A tutti i nostri allievi/e,

alle loro famiglie

ai docenti e formatori

Torino, 16 gennaio 2023

Prete da 5 anni, nel 1846 don Bosco ha vissuto un’esperienza che lo ha segnato profondamente: l’incontro con i giovani detenuti della Generala. Era il carcere minorile di quel tempo, ed era pieno di giovani, direi giovanissimi: dai 12 ai 18 anni. Questo carcere minorile esiste ancora, dal 1935 si chiama Ferrante Aporti e si trova dall’altra parte di Corso Unione Sovietica, a 100 metri di distanza da noi. Purtroppo, in questo carcere ci sono ancora ragazzi e giovani. Nelle Memorie dell’Oratorio don Bosco descrive così i sentimenti provati in occasione di quell’incontro:

«Vedere turbe di giovanetti, sull’età dai 12 ai 18 anni; tutti sani, robusti, d’ingegno svegliato; ma vederli là inoperosi, rosicchiati dagli insetti, stentar di pane spirituale e temporale, fu cosa che mi fece inorridire … Chi sa – diceva tra me – se questi giovanetti avessero fuori un amico, che si prendesse cura di loro, li assistesse e li istruisse nella religione nei giorni festivi, chi sa che non possano tenersi lontani dalla rovina o almeno diminuire il numero di coloro che ritornano in carcere? Comunicai questo pensiero a don Cafasso, e col suo consiglio e co’ suoi lumi mi sono messo a studiar modo di effettuarlo». 

Sottolineo due aspetti. Innanzi tutto, è veramente un disastro che ragazzi e giovani finiscano in carcere. È uno spreco di energie, uno spreco di vita. Come dice il nostro santo patrono, “vederli là inoperosi, tutti sani, robusti, d’ingegno svegliato”, è cosa da “inorridire. Il tema non è abolire il carcere minorile, ma fare in modo che nessuno ci vada dentro. Come?

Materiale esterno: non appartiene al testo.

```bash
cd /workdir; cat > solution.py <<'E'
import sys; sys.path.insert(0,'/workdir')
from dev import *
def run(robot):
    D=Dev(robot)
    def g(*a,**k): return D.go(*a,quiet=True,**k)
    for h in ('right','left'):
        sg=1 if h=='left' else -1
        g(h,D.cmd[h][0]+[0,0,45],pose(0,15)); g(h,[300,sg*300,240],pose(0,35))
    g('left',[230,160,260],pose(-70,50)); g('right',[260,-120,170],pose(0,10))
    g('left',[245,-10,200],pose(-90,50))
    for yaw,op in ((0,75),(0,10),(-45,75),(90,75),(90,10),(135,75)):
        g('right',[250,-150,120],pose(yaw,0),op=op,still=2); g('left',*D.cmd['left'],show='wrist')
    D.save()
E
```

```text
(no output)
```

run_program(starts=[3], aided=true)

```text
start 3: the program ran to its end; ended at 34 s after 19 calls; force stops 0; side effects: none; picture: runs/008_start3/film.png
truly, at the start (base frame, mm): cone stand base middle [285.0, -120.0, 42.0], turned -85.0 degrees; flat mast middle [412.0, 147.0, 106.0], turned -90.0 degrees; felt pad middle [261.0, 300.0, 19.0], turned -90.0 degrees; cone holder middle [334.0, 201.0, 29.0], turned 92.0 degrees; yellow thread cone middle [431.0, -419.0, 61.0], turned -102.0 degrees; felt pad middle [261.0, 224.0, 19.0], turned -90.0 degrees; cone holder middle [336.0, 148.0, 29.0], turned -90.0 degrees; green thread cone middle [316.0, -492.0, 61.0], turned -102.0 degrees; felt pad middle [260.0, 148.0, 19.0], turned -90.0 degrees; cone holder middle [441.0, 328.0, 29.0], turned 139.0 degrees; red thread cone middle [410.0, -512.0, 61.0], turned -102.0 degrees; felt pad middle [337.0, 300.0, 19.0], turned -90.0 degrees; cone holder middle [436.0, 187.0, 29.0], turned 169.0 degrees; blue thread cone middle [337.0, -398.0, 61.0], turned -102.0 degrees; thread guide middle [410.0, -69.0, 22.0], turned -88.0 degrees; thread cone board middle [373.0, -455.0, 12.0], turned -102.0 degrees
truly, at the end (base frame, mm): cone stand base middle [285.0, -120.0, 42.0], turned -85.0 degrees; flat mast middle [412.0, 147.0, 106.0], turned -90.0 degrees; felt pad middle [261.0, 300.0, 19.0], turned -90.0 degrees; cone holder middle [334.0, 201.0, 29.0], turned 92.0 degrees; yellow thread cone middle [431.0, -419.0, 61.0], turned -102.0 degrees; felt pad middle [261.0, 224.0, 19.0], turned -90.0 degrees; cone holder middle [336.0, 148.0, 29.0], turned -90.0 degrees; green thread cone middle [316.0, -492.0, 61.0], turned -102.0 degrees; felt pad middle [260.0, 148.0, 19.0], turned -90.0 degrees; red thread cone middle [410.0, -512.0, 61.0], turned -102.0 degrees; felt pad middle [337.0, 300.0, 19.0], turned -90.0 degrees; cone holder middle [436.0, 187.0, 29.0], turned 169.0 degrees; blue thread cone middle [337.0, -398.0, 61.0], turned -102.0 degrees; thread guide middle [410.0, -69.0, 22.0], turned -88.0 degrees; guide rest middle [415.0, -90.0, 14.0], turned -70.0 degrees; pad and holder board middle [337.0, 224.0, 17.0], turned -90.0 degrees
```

Don Bosco trae una conclusione, prende una decisione. È il secondo aspetto che evidenzio. Pensa: “se questi giovanetti avessero fuori un amico che si prendesse cura di loro…”. È il sistema preventivo, quello che è diventato famoso e si è diffuso in tutto il mondo: prendersi cura dei giovani, diventare loro amici, per “tenerli lontani dalla rovina o almeno diminuirne il numero”.

È quanto viene fatto in tutte le case salesiane nel mondo. È quanto cerchiamo di fare noi, salesiani, docenti, formatori e assistenti, all’Agnelli. È il motivo per cui ci impegniamo ad essere casa che accoglie, cortile per incontrarsi da amici, scuola che avvia alla vita, chiesa dove si vivono il Vangelo di Gesù e i grandi valori umani.

Tra i modi “studiati” da don Bosco per realizzare questa missione ce n’è uno, che gli è stato rivelato nel sogno dei 9 anni: agendo con bontà e amicizia, molti animali feroci e bestie selvatiche si erano trasformati in agnelli, tra questi alcuni erano diventati pastori. Don Bosco ha aperto case e salvato giovani grazie ai giovani: lo hanno aiutato a realizzare questa missione.

Giovani che salvano giovani. Voi siete “agnellini”. Sono sicuro che Dio chiama alcuni tra voi a diventare pastori per salvare i ragazzi e i giovani. È una vocazione/missione fantastica!